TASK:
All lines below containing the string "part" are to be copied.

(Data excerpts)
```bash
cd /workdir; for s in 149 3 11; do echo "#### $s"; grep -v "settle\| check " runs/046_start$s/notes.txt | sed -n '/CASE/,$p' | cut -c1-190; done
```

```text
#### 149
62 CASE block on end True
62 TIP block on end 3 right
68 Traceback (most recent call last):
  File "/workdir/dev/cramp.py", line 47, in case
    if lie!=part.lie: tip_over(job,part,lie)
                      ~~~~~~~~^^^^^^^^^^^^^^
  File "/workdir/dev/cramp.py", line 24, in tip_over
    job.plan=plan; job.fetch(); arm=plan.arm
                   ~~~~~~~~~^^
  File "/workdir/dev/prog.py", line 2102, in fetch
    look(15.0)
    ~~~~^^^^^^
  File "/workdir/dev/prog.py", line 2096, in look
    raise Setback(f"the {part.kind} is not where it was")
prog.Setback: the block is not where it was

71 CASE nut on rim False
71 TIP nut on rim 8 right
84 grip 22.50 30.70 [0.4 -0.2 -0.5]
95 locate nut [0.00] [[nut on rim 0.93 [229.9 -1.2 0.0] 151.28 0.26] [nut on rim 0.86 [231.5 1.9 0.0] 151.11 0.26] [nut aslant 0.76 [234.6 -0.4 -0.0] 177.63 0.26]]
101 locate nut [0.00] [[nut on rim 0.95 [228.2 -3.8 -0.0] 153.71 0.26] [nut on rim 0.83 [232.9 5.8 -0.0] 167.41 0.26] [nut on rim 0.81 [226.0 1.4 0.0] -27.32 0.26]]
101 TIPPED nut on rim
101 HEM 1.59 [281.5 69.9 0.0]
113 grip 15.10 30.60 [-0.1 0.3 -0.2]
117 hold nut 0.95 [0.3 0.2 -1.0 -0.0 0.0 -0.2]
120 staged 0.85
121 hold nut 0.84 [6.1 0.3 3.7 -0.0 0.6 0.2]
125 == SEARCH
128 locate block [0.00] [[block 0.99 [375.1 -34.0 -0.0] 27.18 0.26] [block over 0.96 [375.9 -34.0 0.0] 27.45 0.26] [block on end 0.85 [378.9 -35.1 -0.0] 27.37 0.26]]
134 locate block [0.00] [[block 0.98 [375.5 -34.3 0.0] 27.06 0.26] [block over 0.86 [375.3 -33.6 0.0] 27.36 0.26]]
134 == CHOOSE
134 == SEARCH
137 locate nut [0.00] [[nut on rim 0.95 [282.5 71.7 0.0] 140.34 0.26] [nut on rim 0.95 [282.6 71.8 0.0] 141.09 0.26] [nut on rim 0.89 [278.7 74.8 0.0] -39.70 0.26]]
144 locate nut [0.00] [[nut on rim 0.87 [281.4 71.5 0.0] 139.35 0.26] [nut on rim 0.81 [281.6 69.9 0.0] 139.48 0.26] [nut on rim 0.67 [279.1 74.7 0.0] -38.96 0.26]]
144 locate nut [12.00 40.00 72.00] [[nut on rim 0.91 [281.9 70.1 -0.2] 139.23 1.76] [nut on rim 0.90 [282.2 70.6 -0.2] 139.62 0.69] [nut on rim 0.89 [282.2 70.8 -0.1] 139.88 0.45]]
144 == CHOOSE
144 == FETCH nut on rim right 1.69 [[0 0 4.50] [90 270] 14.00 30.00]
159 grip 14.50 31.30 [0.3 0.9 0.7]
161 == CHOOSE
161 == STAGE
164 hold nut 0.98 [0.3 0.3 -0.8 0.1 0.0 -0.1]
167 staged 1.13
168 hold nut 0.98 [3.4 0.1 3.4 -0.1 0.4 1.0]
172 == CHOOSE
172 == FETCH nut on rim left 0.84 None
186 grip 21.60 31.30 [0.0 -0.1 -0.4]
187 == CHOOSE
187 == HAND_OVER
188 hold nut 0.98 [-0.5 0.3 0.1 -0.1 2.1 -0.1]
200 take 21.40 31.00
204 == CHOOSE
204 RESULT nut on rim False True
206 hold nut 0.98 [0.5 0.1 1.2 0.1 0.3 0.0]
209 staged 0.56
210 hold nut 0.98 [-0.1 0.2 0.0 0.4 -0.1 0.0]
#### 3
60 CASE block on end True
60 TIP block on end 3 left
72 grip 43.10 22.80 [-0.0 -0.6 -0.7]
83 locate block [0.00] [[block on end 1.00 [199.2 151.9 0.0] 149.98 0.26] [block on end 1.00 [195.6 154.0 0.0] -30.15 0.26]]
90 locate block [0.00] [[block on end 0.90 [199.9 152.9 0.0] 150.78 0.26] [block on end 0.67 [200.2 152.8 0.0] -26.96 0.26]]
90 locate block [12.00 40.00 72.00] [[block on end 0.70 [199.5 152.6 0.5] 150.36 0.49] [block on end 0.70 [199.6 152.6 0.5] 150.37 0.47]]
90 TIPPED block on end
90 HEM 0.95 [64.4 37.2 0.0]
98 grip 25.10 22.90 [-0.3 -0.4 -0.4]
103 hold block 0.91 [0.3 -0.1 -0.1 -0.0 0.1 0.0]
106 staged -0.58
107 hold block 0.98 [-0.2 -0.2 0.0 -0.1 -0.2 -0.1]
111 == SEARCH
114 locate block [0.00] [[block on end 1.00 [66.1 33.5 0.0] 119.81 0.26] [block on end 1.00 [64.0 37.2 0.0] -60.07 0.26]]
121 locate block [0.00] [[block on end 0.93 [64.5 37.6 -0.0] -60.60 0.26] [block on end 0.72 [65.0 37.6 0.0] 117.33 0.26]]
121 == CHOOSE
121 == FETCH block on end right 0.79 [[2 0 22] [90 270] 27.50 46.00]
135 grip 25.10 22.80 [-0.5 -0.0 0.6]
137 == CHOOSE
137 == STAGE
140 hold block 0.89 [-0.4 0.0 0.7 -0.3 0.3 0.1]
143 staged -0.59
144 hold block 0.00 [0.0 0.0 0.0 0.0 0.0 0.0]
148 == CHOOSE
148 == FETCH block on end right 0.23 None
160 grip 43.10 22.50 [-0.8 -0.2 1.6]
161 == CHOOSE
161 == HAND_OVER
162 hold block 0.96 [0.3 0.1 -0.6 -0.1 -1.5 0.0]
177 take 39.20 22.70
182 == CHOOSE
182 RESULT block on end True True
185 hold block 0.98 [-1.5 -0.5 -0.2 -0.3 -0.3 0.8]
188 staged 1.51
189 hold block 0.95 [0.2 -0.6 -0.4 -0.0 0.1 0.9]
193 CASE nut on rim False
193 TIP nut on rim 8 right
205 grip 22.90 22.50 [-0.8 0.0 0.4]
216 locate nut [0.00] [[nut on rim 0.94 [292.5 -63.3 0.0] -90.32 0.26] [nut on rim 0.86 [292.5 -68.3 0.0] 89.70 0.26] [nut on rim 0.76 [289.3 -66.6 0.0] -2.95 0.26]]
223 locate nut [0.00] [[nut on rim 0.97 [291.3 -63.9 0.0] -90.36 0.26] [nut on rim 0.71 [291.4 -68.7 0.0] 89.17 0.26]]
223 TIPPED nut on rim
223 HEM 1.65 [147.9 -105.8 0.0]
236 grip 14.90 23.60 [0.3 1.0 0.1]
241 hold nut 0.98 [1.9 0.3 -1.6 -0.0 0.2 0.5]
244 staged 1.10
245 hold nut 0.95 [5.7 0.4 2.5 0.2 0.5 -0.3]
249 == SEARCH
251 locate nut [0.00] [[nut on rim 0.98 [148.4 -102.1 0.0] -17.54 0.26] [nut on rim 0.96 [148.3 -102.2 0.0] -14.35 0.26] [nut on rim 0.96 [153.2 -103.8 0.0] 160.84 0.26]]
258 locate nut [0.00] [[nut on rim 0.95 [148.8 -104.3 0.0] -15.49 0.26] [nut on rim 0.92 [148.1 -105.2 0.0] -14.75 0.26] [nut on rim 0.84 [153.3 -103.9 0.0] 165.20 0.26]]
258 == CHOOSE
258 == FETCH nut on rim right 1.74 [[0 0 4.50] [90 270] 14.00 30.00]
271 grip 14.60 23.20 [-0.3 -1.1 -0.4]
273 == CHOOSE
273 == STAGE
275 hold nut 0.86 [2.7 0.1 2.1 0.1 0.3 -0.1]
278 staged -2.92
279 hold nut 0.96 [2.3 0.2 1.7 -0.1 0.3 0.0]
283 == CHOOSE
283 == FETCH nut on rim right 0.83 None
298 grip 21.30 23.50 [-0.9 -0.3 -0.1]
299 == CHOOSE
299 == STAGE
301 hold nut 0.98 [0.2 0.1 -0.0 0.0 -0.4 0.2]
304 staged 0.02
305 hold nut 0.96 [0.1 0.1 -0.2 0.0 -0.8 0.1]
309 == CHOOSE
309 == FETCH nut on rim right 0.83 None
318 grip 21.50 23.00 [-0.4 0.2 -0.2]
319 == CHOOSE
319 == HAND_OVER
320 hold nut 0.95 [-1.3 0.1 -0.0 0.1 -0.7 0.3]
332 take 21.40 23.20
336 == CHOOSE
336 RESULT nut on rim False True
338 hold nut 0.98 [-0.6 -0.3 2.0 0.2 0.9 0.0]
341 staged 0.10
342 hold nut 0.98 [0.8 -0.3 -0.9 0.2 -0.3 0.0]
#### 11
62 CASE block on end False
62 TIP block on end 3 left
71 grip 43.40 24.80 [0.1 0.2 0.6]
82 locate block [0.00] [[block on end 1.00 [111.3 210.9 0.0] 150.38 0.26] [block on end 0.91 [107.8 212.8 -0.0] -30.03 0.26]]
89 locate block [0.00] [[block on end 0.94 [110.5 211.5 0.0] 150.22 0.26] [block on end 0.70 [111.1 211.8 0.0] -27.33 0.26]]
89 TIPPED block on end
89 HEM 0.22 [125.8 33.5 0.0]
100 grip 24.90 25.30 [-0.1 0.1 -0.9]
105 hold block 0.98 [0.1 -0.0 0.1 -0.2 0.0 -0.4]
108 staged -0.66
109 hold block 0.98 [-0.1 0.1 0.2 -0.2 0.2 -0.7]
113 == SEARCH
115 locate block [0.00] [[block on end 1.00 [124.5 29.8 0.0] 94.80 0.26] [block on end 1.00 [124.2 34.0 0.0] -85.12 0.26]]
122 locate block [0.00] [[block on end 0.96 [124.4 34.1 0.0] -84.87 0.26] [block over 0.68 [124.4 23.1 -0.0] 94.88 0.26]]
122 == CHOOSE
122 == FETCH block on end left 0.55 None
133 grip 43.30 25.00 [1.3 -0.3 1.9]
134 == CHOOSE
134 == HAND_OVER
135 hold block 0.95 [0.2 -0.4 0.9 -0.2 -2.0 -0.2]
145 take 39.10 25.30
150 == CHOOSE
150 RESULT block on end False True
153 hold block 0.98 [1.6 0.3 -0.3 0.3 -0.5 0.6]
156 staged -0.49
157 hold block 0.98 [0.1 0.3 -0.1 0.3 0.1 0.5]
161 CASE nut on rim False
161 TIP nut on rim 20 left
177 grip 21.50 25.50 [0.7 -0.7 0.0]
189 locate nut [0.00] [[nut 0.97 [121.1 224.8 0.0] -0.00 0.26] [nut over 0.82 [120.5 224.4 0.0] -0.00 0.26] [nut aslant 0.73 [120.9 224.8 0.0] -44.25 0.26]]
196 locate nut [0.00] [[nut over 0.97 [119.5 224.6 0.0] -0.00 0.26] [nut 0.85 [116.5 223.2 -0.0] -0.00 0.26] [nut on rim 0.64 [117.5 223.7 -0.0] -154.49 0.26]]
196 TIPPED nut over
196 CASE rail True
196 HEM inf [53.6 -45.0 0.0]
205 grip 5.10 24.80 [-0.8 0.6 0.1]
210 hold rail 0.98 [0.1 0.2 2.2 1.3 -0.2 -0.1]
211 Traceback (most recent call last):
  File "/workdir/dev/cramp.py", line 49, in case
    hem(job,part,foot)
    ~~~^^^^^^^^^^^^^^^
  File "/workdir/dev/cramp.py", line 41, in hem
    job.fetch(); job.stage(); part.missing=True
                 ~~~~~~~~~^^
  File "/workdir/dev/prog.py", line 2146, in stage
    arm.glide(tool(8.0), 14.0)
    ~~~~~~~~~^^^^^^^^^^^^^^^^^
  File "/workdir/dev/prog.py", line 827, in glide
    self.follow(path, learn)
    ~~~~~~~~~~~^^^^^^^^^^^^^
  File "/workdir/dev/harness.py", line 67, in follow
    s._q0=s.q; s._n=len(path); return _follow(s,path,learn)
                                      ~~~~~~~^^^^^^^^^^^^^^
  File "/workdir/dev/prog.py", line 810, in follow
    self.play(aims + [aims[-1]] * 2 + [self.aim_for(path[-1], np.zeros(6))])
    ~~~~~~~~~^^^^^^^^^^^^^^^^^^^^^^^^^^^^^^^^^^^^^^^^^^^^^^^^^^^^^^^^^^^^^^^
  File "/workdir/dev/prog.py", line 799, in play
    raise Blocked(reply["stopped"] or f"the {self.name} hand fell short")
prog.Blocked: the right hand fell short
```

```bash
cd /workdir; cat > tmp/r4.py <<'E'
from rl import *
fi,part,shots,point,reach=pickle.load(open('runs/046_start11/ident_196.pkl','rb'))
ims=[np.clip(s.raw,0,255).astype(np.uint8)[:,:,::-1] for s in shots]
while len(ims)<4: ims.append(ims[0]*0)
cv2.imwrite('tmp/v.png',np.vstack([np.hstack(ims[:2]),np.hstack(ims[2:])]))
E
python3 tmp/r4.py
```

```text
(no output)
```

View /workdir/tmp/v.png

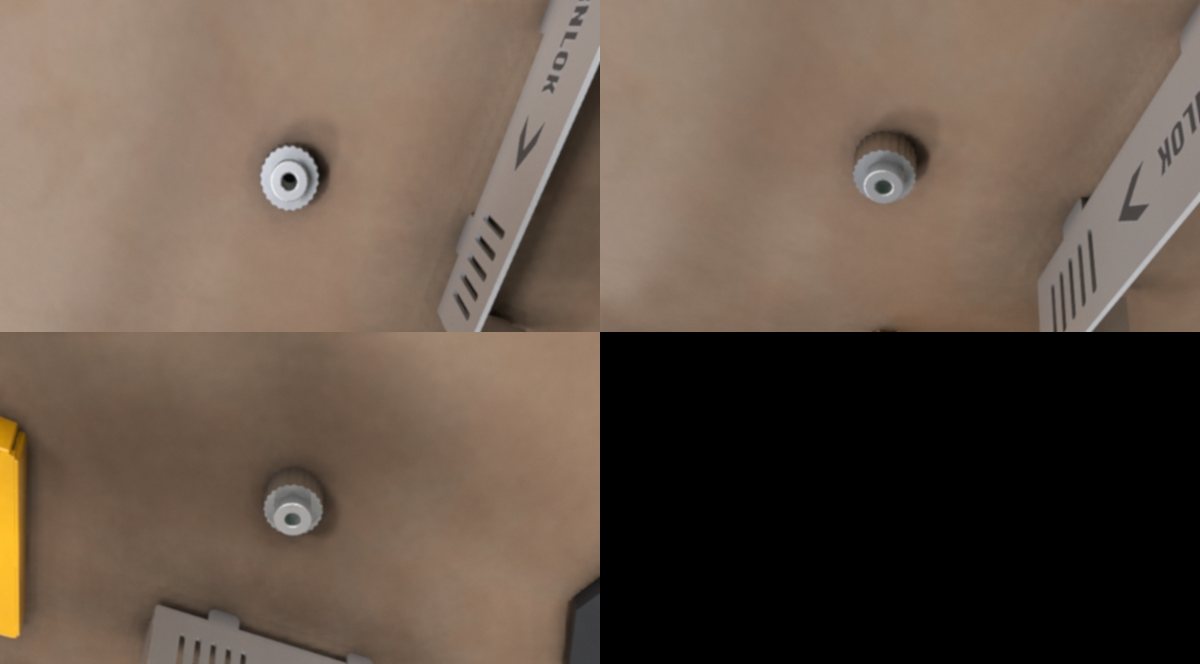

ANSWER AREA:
    if lie!=part.lie: tip_over(job,part,lie)
    raise Setback(f"the {part.kind} is not where it was")
    hem(job,part,foot)
    job.fetch(); job.stage(); part.missing=True
fi,part,shots,point,reach=pickle.load(open('runs/046_start11/ident_196.pkl','rb'))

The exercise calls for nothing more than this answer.